Avec Les évangiles du lac Olivier Maulin confirme ce que son premier roman laissait présager : il a autant de talent à créer des personnages déjantés et hilarants qu’à leur faire appréhender le désenchantement du monde à travers un humour caustique.
De En attendant le roi du monde certains se souviennent peut-être de Lucien, le « grutier caché » aux propos énigmatiques et aux rituels païens ; de Romain et d’Ana, jeune couple largué qui s’exile au Portugal en quête d’un nouvel Eldorado. Et surtout d’avoir partagé quelques heures la vie dérisoire et les aspirations débridées de personnages qui, contemplant soudain leur monde, trouvent aussi triste un pays sans roi qu’atroces les défilés de foules en rollers. Maulin reste dans la même lignée avec ce second roman qui narre la dérive initiatique de Pierre, publicitaire parisien en instance de divorce, vers l’Alsace où il croise la route de Suzy, illuminée et attachante, en lutte pour la défense des lutins et des esprits de la forêt ainsi que d’une poignée d’autres personnages aussi grotesques et sublimes dont il a le secret.

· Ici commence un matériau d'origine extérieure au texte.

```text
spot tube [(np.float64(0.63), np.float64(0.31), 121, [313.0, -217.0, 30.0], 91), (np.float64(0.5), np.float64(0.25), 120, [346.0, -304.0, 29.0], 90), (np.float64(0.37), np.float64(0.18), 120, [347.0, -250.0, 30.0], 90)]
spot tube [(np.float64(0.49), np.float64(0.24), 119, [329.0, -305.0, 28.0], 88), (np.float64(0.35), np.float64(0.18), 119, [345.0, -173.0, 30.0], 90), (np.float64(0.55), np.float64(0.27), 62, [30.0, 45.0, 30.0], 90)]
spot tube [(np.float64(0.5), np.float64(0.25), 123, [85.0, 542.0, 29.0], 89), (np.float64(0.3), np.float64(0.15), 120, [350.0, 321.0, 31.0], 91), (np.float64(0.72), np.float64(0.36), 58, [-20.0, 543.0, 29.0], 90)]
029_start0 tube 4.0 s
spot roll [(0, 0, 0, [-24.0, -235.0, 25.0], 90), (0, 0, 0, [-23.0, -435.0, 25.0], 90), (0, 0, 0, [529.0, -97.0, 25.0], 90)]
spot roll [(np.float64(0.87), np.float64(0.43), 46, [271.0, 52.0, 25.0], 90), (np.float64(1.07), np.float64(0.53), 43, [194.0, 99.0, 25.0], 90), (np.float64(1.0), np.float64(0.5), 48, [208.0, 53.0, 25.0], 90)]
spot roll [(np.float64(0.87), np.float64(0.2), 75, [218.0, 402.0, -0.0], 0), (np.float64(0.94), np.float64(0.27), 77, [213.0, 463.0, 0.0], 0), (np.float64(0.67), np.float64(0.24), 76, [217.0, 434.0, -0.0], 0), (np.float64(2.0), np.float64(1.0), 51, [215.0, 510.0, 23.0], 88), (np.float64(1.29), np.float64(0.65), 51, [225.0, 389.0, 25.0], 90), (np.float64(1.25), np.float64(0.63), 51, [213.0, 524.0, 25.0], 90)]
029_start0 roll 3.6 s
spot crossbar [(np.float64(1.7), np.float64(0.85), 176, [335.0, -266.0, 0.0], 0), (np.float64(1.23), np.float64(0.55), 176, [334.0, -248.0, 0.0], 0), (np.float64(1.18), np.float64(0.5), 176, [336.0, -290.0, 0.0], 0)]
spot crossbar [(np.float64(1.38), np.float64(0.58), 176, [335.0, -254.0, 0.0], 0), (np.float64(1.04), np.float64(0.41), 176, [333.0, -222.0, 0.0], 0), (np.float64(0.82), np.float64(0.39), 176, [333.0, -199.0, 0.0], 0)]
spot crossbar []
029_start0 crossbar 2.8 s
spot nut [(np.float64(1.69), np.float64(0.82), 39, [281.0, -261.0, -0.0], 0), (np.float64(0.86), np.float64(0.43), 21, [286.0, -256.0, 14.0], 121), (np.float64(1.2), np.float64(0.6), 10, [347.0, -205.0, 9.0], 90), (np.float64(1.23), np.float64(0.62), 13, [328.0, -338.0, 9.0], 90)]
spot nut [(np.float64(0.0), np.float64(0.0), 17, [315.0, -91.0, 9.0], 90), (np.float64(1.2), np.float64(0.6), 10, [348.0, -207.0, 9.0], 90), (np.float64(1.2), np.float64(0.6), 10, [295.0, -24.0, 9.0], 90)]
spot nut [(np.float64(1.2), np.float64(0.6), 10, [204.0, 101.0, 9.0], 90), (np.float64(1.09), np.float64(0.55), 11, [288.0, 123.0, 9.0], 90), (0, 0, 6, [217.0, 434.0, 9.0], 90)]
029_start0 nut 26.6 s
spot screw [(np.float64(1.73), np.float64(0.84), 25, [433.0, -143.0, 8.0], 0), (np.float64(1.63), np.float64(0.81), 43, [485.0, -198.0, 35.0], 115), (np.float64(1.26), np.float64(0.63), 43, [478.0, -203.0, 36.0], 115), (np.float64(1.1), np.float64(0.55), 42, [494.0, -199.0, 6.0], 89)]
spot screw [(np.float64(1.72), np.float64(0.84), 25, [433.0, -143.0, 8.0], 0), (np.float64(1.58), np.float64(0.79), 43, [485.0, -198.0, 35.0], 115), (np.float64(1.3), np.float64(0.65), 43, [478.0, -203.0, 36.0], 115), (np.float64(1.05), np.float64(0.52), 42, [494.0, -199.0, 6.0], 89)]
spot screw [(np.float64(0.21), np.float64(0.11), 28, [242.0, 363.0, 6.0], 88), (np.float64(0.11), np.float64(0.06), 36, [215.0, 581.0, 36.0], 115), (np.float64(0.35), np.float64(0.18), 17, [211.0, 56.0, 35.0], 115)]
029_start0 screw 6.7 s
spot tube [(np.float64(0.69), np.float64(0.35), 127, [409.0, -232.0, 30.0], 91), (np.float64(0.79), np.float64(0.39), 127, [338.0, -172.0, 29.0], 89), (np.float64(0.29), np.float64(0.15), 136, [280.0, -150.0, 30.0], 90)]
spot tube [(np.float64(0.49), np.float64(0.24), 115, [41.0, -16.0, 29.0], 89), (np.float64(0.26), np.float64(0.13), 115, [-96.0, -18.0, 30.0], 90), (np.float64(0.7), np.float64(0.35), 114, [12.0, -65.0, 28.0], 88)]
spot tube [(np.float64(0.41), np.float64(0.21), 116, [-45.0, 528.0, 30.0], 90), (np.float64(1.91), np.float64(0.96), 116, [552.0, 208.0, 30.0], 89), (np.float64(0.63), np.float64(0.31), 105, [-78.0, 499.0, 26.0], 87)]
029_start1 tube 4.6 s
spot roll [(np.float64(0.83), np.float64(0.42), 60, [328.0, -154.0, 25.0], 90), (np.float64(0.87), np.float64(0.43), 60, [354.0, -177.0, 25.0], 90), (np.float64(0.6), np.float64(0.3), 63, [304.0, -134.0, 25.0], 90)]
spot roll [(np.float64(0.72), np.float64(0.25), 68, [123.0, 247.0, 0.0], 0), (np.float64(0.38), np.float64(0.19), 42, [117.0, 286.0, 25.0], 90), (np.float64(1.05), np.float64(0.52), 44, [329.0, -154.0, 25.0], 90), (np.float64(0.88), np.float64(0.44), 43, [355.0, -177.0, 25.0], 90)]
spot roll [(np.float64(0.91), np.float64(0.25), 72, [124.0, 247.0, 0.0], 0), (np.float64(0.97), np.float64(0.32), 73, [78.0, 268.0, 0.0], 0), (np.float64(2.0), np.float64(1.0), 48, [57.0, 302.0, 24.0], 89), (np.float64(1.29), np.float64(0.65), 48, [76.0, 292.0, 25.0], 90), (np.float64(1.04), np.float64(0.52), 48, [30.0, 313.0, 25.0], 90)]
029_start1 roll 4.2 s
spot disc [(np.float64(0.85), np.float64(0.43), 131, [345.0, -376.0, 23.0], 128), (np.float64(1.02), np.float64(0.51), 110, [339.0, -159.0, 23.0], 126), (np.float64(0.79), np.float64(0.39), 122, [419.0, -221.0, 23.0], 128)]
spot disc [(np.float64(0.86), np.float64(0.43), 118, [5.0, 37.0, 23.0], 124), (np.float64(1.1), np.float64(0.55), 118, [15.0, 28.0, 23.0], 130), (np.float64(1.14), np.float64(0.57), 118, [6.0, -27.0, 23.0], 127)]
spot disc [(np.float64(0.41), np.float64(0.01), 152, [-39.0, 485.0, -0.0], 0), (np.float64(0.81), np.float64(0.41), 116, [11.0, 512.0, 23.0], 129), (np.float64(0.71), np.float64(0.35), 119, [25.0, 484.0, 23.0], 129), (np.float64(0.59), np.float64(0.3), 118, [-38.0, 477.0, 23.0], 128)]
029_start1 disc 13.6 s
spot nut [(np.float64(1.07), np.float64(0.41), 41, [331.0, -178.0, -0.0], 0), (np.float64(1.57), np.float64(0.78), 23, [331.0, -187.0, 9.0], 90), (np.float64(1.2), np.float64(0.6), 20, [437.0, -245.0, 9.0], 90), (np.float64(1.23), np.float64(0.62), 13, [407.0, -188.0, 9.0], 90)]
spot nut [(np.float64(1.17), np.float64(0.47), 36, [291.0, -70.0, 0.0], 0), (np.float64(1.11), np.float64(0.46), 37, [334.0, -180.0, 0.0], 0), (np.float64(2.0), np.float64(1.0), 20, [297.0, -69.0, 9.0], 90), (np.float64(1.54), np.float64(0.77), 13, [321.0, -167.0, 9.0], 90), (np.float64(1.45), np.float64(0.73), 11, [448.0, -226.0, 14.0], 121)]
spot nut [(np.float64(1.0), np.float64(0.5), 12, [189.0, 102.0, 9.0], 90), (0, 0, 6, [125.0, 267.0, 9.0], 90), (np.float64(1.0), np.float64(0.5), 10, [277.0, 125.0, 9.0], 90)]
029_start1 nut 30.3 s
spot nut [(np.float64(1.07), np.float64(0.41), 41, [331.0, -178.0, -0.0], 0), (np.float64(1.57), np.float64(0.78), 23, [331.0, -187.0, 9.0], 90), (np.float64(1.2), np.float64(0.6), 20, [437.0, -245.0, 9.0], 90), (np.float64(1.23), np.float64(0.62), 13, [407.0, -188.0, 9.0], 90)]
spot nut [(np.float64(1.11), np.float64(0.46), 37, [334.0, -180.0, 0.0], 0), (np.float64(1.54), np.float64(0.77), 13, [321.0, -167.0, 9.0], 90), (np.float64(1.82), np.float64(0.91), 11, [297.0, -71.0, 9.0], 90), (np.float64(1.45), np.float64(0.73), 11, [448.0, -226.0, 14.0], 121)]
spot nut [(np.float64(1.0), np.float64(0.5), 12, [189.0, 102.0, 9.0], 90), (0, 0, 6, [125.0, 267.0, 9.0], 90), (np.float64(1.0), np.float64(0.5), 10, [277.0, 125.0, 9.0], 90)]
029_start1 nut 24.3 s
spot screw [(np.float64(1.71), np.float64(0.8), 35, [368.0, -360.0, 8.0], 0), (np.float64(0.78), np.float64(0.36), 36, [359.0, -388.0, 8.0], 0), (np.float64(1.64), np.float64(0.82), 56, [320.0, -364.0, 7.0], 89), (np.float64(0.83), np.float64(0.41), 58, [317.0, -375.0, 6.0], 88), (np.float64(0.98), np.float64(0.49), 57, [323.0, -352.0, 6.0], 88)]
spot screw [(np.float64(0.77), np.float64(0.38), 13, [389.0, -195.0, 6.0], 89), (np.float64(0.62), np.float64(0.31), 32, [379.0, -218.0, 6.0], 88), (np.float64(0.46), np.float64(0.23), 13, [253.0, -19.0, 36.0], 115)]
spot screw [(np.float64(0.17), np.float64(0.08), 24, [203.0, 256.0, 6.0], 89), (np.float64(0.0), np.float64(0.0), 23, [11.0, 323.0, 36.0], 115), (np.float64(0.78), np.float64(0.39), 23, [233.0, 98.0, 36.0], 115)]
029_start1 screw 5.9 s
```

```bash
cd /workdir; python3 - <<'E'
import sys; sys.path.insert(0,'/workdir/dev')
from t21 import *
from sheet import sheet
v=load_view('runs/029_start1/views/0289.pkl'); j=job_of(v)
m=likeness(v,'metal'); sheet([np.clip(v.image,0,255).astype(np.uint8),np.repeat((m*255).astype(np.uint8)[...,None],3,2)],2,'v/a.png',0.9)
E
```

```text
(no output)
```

Olivier Maulin, Les évangiles du lac, L’esprit des Péninsules, 344 pages, 21 euros.
Dans la lignée de Poe, de Borges et de Marcel Aymé, Bernard Quiriny rend à la nouvelle fantastique ses lettres de noblesse.
Si depuis quelques décennies le roman a le vent en poupe en France – même un peu trop disent certains – ce n’est pas le cas de la nouvelle, genre qui a connu son apogée au XIXe siècle et au début du XXe pour disparaître subrepticement du champ littéraire. Dans une langue apparemment très simple et très classique qui a quelque chose de surprenant au premier abord mais qui colle parfaitement à l’intrigue, Quiriny entreprend de réhabiliter le fantastique à travers des personnages dont la modestie et la banalité n’ont d’égal que l’invraisemblable des histoires auxquelles ils sont confrontés. Et pourtant ! ne peut-on s’empêcher de penser, n’y a-t-il rien de plausible là-dedans ?
Rendant hommage à Thomas de Quincey et Enrique Vila-Matas qui signe sa préface, Quiriny promène ses personnages avec un flegme très anglais d’une histoire à l’autre, à l’image de cet être atypique et mystérieux du nom de Pierre Gould qui surgit à toute époque et en tout lieu avec le plus grand naturel.
Bernard Quiriny, Contes Carnivores, éditions du Seuil, 245 pages, 18 euros.